Ex-aide to Georgia’s most powerful man detained after fleeing fraud trial

By Felix Light

TBILISI (Reuters) -Georgian authorities said on Tuesday they had arrested an ex-aide to Georgia’s most powerful man who fled the country earlier this year while on trial on charges of embezzling cryptocurrency worth more than $800 million from his former boss.

Giorgi Bachiashvili, who says the charges were politically motivated, was sentenced in absentia to 11 years in prison for defrauding Bidzina Ivanishvili, a billionaire former prime minister who is widely seen as Georgia’s de facto leader.

Bachiashvili, who used to run Ivanishvili’s investment fund, denies wrongdoing and has said the case aimed to punish him for breaking with Ivanishvili by publicly supporting Ukraine in its war with Russia.

Georgia’s State Security Service, in a statement published on Facebook, said it had arrested Bachiashvili near the country’s southern borders with Armenia and Azerbaijan after receiving an anonymous tip-off.

It said that Bachiashvili was under investigation for illegal border crossing. Authorities have said he fled Georgia in March by hiding inside a car before crossing into Armenia and then moving onto a third country.

Robert Amsterdam, one of Bachiashvili’s lawyers, said in a statement published on his firm’s website that Bachiashvili had been returned to Georgia “forcibly” and that he was at risk of torture.

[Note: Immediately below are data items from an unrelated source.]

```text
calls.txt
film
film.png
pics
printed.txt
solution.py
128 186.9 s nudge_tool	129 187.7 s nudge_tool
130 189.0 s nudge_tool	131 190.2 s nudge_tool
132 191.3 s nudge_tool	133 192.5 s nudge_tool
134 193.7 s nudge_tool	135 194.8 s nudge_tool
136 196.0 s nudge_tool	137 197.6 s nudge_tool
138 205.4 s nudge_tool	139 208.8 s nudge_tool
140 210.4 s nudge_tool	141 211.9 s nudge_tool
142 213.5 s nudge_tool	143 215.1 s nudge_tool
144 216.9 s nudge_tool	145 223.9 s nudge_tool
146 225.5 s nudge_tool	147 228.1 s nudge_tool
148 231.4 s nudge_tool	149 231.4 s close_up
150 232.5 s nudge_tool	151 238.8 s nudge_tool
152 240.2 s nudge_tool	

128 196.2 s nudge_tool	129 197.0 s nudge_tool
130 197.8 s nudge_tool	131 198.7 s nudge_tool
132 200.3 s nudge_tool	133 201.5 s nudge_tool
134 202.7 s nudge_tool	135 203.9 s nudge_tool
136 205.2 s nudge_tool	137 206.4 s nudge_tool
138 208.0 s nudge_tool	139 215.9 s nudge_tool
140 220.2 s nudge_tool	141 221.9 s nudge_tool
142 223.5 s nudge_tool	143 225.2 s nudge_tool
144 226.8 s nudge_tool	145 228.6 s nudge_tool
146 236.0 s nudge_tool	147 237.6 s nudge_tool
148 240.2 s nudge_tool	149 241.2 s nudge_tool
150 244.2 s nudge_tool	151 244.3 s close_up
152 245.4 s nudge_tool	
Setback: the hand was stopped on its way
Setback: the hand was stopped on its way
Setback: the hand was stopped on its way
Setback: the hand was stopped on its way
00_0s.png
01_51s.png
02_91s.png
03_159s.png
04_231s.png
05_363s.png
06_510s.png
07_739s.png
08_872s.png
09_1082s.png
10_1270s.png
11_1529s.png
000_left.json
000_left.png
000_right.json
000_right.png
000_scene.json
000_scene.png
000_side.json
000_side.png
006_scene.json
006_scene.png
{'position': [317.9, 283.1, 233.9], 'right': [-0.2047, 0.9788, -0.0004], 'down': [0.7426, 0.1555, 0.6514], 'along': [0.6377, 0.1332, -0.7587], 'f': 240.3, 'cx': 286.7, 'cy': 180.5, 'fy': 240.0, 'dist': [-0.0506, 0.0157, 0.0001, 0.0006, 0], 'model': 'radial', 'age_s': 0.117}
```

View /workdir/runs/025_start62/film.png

The embezzlement charges related to a 2015 loan from Ivanishvili’s Cartu Bank, which Bachiashvili had sought to establish a cryptocurrency mining business.

The Georgian branch of anti-corruption watchdog Transparency International has said that there is a lack of evidence against Bachiashvili, and that the case appears to reflect Ivanishvili’s financial interests.

Ivanishvili, who is seen as controlling the ruling Georgian Dream party he founded, has steered traditionally pro-Western Georgia in a more pro-Russian direction since the outbreak of the Ukraine war, while clamping down on opposition at home.

In December, he was sanctioned by the United States over a crackdown on protesters opposed to the Georgian government’s freezing of European Union accession talks until 2028.

The billionaire rarely appears in public, and has not commented on his former aide’s flight or subsequent arrest.